Conservative worship of Thomas Jefferson has got to stop.
We'd all be better off if those amendments had never been written. Regardless of "original intent," it was inevitable that eventually they would have been interpreted as government grants of rights which the government had the authority to impose on states and localities (via federal action against prayers at football games or principals editing obscenities out of student newspapers).
The original seven articles merely created and described a new federal government. The "bill of rights" turned it into a document of political philosophy . . . a philosophy that has done nothing but mischief.
I agree that a future American civil war would be much more like the Spanish Civil War than the American Civil War.

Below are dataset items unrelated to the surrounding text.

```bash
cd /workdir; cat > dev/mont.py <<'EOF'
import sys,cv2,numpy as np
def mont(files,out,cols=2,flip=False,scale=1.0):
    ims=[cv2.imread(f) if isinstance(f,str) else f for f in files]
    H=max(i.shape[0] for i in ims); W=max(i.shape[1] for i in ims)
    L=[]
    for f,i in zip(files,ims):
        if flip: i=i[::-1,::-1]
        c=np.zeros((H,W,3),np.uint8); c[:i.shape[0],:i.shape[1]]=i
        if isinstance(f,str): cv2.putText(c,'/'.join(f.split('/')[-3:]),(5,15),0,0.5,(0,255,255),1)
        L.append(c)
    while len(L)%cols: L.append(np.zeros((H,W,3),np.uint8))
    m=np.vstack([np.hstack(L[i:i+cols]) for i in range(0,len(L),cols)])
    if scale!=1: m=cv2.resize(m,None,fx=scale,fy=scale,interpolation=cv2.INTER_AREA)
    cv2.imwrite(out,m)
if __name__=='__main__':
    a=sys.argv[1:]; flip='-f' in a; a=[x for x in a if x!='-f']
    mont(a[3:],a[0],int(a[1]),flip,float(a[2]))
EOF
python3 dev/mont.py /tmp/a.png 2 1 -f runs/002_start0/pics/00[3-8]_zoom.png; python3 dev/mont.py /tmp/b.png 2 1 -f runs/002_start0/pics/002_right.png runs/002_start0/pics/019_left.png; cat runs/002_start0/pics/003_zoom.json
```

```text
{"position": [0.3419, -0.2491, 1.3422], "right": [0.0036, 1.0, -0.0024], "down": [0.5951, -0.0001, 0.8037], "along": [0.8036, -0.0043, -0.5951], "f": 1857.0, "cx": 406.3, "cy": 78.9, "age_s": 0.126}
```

However, I don’t see such a rebellion happening. There are too many citizens that would cheer the government’s overreach or be too dumb to know it has happened and see the rebellion as treason. We also are, in general, much more prosperous and softer than Spain was before its civil war, so I can’t see a widespread civil war being fought out by citizens. I guess a coup could possibly happen, but that’s about it.
Really very good points.
There’s some great thinking on FR amid all the “Burn the Witches” screaming sometimes.
Look you think like statist, I get you.
We are different, I believe in a weak Federal Govt.
Afghanistan. 'nuff said.
Think of Ireland, under English/British rule from whenever- you-want-to-start to 1922.
In both cases the country was profoundly changed by the outsiders, and not by the inhabitants or their local culture.
Expect the Chinese to have a similarly profound effect on a Disunited States. One to two centuries from now you will not recognize the ideas and culture as American.